Non-association independent schools are private schools that are not part of the Independent Schools Council (ISC) and therefore not inspected by the Independent Schools Inspectorate. Ofsted is responsible for inspecting these 1,037 schools, a lot of which are smaller faith or special schools.

Despite the recent rise in the proportion of ‘good’ or ‘outstanding’ non-association independent schools, Ofsted inists there is “still room for improvement”. Fifteen per cent remain at ‘requires improvement’, while 10 per cent are ‘inadequate’.

It follows an investigation by Schools Week which revealed that private schools remained open despite being warned that they aren’t meeting the standards.

The government only began publishing warning notices to private schools for the first time last February, more than two years after a campaign by this newspaper to make them public.

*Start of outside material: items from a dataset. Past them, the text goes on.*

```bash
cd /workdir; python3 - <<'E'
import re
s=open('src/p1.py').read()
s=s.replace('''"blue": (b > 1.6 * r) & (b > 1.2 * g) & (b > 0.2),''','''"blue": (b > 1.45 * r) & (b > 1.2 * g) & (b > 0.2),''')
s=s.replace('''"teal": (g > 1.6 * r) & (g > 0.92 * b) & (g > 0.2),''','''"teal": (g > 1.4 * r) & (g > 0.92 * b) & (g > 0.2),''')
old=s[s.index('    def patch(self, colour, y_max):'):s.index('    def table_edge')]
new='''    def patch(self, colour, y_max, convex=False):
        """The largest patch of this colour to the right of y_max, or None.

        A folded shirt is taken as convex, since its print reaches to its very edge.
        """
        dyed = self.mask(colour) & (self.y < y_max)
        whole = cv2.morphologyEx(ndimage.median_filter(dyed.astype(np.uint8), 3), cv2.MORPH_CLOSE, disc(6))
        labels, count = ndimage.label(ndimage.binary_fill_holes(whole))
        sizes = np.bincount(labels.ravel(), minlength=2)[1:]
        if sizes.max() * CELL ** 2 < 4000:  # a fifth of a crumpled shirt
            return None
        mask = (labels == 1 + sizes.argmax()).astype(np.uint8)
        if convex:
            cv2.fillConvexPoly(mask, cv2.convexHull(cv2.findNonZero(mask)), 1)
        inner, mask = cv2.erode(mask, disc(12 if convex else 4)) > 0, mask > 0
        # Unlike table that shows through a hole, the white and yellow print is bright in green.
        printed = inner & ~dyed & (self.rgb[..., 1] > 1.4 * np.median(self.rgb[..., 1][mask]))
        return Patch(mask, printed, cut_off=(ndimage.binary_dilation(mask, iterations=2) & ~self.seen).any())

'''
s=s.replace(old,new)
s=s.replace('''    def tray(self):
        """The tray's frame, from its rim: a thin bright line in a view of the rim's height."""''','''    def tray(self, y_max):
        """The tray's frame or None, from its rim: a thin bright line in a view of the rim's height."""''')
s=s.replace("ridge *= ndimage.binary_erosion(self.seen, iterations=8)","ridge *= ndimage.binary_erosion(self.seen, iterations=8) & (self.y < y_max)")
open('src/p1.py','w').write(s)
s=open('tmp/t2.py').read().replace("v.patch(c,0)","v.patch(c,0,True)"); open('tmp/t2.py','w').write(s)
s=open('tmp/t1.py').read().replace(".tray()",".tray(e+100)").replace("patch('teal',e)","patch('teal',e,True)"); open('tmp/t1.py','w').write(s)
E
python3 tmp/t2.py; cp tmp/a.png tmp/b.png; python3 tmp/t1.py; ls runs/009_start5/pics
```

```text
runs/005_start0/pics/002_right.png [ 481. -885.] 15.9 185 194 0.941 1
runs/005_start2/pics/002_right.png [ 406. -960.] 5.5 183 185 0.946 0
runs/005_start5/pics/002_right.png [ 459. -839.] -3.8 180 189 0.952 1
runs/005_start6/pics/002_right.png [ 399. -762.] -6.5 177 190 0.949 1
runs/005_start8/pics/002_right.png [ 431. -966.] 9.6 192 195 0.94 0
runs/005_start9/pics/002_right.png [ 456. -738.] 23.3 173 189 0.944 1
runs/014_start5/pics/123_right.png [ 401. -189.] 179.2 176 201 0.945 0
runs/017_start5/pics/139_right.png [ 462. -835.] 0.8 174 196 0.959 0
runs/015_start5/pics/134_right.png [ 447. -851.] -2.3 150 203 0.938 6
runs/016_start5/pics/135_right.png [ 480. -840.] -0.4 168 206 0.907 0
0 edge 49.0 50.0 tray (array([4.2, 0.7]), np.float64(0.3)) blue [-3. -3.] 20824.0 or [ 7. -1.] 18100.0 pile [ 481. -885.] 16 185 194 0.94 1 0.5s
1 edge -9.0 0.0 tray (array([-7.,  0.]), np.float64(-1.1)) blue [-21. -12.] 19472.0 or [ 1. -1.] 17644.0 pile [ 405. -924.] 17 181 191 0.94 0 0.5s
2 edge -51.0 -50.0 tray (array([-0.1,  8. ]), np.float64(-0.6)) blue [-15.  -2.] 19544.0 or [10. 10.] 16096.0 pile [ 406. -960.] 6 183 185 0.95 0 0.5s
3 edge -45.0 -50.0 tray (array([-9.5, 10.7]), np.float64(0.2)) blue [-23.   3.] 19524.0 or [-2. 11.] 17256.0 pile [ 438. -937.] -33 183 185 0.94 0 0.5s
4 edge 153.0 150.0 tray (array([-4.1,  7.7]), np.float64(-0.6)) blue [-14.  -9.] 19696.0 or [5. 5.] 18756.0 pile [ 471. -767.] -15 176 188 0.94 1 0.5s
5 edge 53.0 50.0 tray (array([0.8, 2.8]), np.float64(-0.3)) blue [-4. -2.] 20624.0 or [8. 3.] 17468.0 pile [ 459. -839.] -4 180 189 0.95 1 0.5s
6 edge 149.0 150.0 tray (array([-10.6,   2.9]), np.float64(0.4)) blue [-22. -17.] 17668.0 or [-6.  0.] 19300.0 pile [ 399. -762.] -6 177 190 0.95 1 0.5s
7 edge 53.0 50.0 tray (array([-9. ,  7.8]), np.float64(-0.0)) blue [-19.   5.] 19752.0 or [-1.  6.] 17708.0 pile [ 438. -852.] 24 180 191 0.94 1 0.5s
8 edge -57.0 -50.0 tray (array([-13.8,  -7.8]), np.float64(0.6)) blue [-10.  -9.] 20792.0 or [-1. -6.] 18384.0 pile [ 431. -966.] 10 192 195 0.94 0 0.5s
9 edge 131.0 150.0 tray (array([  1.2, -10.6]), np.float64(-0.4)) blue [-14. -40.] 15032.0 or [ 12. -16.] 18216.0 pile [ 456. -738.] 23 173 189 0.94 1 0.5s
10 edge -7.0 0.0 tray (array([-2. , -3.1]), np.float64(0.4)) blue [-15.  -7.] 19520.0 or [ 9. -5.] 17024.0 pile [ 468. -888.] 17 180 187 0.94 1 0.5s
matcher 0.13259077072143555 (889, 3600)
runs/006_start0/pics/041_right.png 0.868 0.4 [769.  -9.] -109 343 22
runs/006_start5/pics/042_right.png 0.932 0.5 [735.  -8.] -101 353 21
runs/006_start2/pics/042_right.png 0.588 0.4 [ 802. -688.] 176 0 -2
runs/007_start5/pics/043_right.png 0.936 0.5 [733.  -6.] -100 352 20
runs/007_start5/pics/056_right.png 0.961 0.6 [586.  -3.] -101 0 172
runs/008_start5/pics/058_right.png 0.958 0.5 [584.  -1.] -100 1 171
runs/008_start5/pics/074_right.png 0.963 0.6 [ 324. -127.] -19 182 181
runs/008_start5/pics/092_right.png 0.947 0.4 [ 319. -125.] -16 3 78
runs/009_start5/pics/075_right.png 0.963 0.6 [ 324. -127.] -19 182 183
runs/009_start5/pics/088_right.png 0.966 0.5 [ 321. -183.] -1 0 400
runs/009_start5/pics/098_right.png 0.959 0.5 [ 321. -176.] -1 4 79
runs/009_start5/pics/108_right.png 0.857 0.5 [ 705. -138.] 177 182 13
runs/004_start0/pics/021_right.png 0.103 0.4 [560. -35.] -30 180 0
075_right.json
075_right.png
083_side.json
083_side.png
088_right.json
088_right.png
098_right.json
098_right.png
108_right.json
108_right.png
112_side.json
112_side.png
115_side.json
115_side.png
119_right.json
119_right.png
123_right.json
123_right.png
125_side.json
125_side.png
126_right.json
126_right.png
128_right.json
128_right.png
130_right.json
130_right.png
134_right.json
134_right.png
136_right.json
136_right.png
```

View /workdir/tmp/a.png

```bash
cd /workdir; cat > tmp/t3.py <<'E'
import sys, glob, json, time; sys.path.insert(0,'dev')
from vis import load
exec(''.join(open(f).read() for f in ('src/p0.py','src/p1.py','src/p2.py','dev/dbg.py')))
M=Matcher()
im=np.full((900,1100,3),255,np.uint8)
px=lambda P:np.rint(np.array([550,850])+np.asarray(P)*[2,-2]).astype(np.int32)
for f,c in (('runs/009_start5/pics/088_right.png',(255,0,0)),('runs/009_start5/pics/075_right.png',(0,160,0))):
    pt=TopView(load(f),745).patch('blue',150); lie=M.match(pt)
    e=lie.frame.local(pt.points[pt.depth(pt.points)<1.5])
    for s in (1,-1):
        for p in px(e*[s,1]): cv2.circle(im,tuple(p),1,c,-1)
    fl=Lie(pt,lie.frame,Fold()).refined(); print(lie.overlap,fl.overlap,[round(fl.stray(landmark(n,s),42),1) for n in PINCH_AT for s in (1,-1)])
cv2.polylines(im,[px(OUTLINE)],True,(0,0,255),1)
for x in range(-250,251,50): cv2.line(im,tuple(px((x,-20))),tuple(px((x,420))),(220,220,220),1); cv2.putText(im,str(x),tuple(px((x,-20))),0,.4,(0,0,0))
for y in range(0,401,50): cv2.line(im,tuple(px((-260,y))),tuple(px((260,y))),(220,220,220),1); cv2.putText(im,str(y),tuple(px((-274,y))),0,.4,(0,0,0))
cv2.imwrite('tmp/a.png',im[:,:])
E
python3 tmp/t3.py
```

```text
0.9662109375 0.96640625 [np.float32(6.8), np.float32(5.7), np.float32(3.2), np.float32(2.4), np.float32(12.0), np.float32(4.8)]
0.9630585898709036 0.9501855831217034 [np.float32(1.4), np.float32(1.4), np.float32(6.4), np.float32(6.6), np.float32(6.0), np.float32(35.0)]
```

The latest data shows a fifth of non-association independent schools have also failed to comply with the independent school standards. Furthermore, of schools that received monitoring inspections last year after failing to meet the standards in the past, just 44 per cent met the standards.

Non-association independent faith schools continue to underperform compared with non-faith schools. Forty per cent of faith schools are rated ‘requires improvement’ or ‘inadequate’, compared with just 20 per cent of non-faith schools.

Jewish schools are the worst-performing group, with 34 per cent of the 59 inspected by Ofsted rated ‘inadequate’ and 27 per cent rated ‘requires improvement’. Just 3 per cent are ‘outstanding’.

Among Muslim schools, 8 per cent are ‘outstanding’, 53 per cent are ‘good’, 20 per cent are ‘requires improvement’ and 19 per cent are ‘inadequate’.

Twelve per cent of Christian schools are ‘outstanding’ and 64 per cent are ‘good’.

Private special schools continue to perform better than mainstream private schools. Eighty-three per cent of special schools inspected as of August were ‘good’ or ‘outstanding’, compared with 67 per cent of other non-association independent schools.